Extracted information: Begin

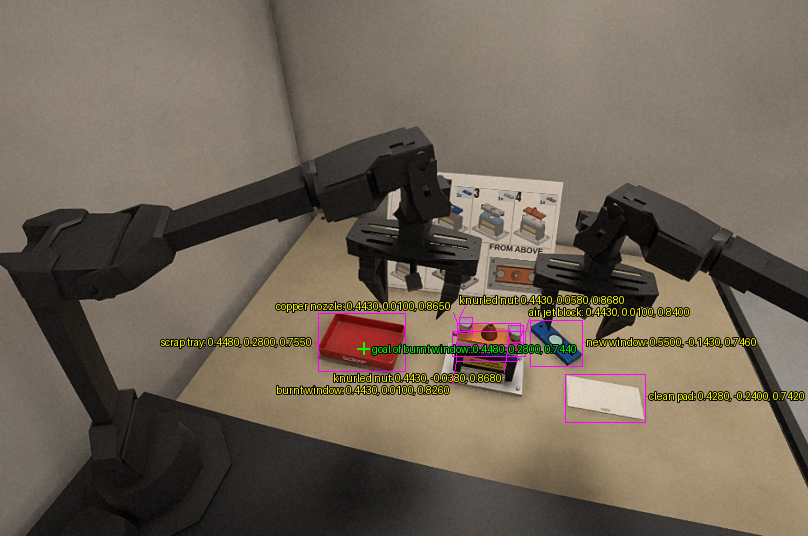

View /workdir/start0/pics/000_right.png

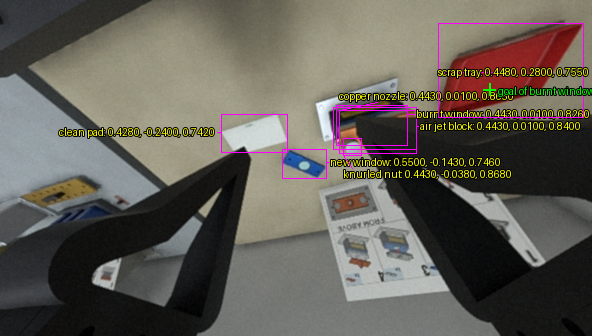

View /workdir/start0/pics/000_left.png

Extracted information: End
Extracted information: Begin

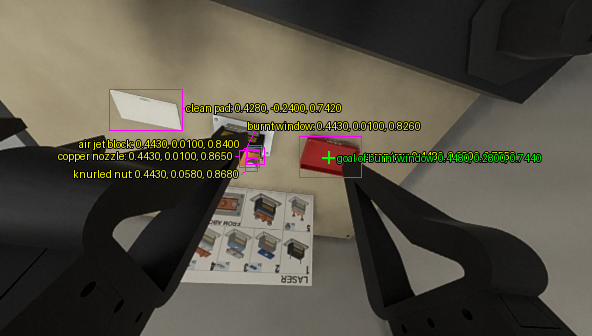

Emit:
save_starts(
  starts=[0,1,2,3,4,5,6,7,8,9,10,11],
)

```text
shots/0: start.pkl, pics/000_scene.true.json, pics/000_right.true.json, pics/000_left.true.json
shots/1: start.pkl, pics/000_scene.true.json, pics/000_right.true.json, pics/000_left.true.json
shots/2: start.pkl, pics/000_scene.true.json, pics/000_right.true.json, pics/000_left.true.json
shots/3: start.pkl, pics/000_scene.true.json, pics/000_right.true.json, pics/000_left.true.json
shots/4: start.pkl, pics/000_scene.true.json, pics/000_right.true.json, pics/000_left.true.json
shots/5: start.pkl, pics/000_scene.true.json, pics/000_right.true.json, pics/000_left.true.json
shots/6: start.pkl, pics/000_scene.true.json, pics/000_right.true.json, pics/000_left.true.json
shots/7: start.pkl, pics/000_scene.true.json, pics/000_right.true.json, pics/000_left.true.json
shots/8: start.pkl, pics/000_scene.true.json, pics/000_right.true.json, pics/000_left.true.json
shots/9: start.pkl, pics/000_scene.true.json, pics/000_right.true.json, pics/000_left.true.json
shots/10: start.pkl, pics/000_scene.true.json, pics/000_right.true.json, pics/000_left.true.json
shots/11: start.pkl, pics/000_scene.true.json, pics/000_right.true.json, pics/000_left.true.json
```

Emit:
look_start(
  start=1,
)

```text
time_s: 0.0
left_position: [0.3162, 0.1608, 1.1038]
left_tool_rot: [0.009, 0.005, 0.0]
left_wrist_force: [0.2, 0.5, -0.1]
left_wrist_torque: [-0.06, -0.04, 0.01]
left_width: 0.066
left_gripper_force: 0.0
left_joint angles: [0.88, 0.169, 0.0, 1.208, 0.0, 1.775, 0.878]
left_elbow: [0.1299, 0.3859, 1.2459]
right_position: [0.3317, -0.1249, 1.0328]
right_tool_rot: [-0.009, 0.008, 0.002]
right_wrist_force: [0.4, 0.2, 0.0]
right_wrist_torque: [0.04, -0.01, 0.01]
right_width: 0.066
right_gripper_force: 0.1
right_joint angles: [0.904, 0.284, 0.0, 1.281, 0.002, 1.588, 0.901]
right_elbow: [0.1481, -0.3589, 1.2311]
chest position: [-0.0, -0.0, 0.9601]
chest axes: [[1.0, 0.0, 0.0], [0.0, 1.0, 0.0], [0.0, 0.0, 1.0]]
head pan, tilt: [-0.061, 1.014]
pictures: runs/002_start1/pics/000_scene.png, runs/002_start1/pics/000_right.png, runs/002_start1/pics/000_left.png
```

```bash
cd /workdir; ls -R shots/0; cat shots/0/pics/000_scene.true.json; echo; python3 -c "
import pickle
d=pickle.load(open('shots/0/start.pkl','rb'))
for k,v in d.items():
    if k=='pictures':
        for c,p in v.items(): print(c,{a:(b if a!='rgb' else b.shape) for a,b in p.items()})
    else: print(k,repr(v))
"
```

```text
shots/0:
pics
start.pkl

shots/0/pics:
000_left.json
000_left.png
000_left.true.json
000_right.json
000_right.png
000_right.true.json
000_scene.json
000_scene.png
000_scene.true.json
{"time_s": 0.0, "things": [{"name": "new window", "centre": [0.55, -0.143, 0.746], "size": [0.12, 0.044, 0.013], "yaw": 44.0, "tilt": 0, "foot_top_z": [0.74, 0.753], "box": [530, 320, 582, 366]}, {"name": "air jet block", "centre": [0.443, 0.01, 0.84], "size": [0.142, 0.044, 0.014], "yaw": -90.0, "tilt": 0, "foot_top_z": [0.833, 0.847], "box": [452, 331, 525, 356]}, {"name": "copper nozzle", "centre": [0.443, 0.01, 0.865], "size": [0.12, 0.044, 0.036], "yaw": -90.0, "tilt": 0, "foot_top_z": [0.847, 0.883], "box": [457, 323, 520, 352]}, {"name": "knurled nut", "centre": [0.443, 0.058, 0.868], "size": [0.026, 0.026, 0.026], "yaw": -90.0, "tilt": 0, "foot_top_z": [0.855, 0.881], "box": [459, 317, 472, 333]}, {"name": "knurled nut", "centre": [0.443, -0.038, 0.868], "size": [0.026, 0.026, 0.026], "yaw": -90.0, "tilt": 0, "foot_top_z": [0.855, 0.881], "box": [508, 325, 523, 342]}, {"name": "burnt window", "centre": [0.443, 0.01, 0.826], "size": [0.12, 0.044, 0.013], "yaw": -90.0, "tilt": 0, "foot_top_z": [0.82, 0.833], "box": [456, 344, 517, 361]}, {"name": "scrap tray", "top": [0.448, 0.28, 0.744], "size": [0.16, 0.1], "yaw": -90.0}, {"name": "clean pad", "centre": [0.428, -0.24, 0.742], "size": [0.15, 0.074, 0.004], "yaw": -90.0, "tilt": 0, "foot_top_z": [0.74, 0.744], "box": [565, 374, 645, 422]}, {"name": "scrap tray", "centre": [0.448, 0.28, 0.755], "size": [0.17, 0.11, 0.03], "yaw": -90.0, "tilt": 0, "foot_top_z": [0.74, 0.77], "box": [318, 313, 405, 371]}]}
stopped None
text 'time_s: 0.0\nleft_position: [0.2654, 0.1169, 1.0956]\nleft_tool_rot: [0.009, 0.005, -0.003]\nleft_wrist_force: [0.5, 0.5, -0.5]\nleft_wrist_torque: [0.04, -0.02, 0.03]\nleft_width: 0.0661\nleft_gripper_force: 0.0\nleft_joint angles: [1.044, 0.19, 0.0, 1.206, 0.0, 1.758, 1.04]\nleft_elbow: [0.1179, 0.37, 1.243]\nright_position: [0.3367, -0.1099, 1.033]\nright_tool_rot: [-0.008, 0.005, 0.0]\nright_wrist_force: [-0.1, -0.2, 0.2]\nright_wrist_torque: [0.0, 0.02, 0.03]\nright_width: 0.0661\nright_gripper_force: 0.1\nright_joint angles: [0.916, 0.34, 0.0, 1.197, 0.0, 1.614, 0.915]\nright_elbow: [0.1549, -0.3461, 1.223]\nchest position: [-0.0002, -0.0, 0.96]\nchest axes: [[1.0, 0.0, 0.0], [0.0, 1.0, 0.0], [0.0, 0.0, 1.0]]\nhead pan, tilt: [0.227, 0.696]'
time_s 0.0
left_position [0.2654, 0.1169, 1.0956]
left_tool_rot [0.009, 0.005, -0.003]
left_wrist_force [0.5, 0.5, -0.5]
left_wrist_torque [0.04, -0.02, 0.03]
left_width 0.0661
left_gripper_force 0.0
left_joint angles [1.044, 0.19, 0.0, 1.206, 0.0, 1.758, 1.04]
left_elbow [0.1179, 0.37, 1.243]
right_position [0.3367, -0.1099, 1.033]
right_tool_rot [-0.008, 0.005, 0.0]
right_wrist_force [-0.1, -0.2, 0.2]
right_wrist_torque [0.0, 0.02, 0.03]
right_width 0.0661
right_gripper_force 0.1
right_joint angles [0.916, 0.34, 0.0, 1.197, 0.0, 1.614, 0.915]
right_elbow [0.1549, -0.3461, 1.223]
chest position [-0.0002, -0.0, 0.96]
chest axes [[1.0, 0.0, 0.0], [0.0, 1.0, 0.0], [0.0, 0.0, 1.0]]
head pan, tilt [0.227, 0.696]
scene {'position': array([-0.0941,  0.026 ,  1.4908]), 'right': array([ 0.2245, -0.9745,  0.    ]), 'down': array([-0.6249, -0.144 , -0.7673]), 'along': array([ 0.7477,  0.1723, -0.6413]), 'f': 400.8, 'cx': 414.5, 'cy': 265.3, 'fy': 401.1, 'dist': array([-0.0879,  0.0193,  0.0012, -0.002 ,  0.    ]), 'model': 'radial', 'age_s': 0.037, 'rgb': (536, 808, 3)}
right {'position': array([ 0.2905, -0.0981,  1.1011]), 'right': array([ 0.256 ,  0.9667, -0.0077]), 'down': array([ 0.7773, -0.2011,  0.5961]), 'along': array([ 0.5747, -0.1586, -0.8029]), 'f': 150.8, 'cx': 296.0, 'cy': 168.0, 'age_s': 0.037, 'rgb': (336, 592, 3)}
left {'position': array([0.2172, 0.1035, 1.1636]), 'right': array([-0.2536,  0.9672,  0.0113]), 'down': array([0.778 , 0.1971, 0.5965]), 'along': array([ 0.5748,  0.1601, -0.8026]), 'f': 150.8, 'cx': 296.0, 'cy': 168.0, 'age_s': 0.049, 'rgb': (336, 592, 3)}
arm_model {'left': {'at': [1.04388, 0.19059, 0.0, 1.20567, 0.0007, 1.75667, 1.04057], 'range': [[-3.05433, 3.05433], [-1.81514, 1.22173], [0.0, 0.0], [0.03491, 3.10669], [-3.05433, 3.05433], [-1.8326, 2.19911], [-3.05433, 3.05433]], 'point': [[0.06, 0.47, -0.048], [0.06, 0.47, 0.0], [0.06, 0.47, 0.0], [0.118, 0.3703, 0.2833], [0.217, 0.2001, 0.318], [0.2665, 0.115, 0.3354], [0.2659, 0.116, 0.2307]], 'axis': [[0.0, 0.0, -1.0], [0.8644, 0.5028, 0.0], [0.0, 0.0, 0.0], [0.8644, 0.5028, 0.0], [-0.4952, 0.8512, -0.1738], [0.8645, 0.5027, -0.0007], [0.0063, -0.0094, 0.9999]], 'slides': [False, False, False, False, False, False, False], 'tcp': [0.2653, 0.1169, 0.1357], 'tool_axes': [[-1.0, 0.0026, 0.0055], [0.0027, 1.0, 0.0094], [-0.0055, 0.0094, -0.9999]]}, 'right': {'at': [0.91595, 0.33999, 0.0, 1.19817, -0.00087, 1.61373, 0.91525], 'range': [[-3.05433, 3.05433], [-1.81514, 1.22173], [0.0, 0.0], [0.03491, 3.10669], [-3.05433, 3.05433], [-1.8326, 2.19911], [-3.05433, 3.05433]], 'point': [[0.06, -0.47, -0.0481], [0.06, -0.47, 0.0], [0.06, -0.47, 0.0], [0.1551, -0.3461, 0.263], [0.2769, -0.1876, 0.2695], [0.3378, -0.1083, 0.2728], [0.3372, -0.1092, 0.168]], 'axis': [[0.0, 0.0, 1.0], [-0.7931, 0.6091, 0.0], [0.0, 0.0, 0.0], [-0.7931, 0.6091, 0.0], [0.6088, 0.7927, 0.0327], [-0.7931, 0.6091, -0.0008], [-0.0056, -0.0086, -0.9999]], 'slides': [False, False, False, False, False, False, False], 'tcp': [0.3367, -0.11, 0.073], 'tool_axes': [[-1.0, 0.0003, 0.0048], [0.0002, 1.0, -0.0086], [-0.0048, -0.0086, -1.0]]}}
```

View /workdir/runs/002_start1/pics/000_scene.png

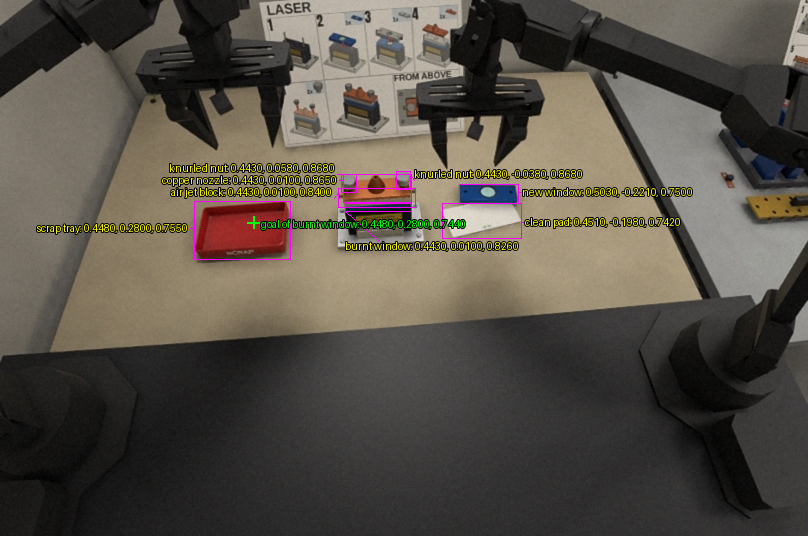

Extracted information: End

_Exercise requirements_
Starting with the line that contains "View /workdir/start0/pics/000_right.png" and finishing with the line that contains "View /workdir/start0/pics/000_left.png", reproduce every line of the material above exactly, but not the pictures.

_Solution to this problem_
View /workdir/start0/pics/000_right.png


View /workdir/start0/pics/000_left.png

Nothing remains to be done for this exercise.